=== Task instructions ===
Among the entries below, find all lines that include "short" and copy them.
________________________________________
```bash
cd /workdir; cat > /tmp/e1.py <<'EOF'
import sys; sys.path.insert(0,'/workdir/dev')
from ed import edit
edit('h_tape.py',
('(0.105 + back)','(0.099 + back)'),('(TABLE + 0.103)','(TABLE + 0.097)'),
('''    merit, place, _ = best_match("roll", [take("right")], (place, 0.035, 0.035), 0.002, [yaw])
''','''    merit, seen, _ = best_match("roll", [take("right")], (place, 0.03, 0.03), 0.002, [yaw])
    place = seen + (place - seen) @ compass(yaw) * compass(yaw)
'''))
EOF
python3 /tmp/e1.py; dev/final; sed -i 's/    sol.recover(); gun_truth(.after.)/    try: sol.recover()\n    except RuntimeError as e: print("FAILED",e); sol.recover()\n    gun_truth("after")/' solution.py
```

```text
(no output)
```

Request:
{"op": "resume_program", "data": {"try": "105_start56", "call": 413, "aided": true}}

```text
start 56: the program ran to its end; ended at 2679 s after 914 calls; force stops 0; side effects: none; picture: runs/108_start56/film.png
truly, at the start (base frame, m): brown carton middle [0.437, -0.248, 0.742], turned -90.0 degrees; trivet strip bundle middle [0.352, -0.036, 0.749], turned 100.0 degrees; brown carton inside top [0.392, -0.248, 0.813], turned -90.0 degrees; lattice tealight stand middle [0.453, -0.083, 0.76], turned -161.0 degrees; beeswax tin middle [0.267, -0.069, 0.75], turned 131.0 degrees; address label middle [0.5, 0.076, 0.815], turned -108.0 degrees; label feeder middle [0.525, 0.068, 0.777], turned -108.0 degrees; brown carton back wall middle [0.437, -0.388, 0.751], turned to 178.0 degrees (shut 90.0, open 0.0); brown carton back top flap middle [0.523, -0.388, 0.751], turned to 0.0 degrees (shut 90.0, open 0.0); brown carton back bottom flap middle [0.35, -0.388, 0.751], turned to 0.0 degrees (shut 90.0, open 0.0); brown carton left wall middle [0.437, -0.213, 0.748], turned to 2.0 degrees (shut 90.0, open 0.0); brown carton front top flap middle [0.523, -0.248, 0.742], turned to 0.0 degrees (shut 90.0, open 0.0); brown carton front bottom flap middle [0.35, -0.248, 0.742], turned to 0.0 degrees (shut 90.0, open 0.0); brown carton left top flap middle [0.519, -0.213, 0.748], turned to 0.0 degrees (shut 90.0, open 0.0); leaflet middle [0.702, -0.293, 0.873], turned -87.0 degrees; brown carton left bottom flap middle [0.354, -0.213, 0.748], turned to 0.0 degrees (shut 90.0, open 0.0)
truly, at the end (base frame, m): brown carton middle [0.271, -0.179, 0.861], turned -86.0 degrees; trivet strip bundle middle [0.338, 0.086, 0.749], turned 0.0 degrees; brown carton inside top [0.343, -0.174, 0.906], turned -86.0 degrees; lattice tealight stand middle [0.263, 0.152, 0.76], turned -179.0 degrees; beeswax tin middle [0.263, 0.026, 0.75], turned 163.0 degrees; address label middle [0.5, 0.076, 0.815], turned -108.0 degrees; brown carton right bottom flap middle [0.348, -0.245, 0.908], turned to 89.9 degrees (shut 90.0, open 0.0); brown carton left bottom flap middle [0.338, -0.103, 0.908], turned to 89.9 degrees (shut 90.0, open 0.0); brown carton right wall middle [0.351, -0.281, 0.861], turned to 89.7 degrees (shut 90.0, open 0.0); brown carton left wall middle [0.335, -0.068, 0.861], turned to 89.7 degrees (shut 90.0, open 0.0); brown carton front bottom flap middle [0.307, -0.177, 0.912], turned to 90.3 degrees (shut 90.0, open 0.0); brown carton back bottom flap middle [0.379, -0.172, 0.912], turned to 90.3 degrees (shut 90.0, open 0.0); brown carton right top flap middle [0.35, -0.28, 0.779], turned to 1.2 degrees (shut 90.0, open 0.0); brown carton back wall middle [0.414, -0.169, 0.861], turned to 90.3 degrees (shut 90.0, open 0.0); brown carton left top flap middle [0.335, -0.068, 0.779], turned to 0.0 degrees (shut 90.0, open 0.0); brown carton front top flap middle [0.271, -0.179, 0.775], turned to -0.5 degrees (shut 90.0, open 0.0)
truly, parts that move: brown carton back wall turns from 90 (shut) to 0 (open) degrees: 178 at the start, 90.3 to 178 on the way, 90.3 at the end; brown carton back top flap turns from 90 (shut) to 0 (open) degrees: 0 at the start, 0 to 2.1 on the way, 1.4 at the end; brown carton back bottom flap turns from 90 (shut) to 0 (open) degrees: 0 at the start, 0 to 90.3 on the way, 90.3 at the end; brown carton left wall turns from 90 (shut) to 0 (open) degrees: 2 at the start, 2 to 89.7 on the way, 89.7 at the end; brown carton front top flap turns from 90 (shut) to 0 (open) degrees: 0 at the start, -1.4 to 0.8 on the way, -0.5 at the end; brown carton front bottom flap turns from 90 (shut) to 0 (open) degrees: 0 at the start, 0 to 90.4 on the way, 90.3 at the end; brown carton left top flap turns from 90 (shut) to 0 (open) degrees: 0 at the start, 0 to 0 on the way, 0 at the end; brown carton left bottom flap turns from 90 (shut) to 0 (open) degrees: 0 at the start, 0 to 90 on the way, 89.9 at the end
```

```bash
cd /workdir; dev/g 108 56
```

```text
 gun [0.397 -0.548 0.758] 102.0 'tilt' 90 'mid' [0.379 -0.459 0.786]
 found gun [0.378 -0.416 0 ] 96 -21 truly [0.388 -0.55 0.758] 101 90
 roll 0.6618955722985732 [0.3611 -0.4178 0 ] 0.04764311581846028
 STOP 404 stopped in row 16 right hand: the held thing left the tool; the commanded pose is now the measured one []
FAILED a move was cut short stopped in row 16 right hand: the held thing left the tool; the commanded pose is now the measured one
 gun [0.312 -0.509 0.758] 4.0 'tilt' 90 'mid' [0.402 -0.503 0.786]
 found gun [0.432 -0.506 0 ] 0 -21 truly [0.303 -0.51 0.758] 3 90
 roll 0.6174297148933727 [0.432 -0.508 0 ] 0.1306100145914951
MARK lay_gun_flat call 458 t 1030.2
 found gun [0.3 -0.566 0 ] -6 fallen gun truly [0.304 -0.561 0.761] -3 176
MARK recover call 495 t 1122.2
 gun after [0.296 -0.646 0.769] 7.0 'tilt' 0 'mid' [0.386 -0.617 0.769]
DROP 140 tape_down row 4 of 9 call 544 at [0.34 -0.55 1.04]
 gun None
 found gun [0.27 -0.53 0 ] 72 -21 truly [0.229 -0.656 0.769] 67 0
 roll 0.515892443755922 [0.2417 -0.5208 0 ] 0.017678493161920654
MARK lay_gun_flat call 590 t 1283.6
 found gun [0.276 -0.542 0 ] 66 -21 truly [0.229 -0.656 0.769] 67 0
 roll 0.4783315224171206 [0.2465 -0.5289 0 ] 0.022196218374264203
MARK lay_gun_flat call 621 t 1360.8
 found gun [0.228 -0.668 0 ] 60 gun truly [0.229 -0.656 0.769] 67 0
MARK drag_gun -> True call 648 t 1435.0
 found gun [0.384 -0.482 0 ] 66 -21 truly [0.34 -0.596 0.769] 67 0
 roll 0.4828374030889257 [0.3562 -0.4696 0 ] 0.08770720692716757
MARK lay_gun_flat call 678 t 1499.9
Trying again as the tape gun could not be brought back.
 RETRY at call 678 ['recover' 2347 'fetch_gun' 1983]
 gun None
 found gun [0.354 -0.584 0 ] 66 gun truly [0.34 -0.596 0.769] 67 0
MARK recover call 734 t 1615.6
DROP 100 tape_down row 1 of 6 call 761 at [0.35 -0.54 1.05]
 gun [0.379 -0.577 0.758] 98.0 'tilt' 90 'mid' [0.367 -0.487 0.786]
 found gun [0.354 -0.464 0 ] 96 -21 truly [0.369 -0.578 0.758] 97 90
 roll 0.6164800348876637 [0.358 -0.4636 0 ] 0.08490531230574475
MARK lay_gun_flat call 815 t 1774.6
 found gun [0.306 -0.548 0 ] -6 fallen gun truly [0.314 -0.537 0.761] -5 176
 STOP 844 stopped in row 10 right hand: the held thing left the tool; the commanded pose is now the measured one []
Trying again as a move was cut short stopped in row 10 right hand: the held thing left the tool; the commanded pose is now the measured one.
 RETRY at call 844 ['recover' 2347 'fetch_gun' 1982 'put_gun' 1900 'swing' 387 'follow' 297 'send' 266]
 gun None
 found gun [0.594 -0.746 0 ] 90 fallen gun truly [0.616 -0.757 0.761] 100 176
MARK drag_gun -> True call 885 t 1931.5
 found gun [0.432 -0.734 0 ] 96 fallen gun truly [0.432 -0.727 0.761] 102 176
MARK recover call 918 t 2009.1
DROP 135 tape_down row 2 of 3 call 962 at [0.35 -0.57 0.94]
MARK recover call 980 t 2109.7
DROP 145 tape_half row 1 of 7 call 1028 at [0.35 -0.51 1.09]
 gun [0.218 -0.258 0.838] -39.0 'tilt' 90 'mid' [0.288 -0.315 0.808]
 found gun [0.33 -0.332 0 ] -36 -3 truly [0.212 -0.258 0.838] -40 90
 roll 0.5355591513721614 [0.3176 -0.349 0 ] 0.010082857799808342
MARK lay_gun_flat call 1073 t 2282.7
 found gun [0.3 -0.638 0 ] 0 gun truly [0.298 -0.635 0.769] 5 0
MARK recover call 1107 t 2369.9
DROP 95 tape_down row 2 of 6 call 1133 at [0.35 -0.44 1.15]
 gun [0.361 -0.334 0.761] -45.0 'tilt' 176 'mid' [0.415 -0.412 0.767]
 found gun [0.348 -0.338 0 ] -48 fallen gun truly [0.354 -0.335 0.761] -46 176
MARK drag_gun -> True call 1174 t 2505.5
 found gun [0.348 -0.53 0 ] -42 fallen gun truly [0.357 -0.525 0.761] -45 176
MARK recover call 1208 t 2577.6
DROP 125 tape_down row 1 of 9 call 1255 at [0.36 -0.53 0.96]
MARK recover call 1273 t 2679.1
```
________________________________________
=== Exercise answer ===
FAILED a move was cut short stopped in row 16 right hand: the held thing left the tool; the commanded pose is now the measured one
Trying again as a move was cut short stopped in row 10 right hand: the held thing left the tool; the commanded pose is now the measured one.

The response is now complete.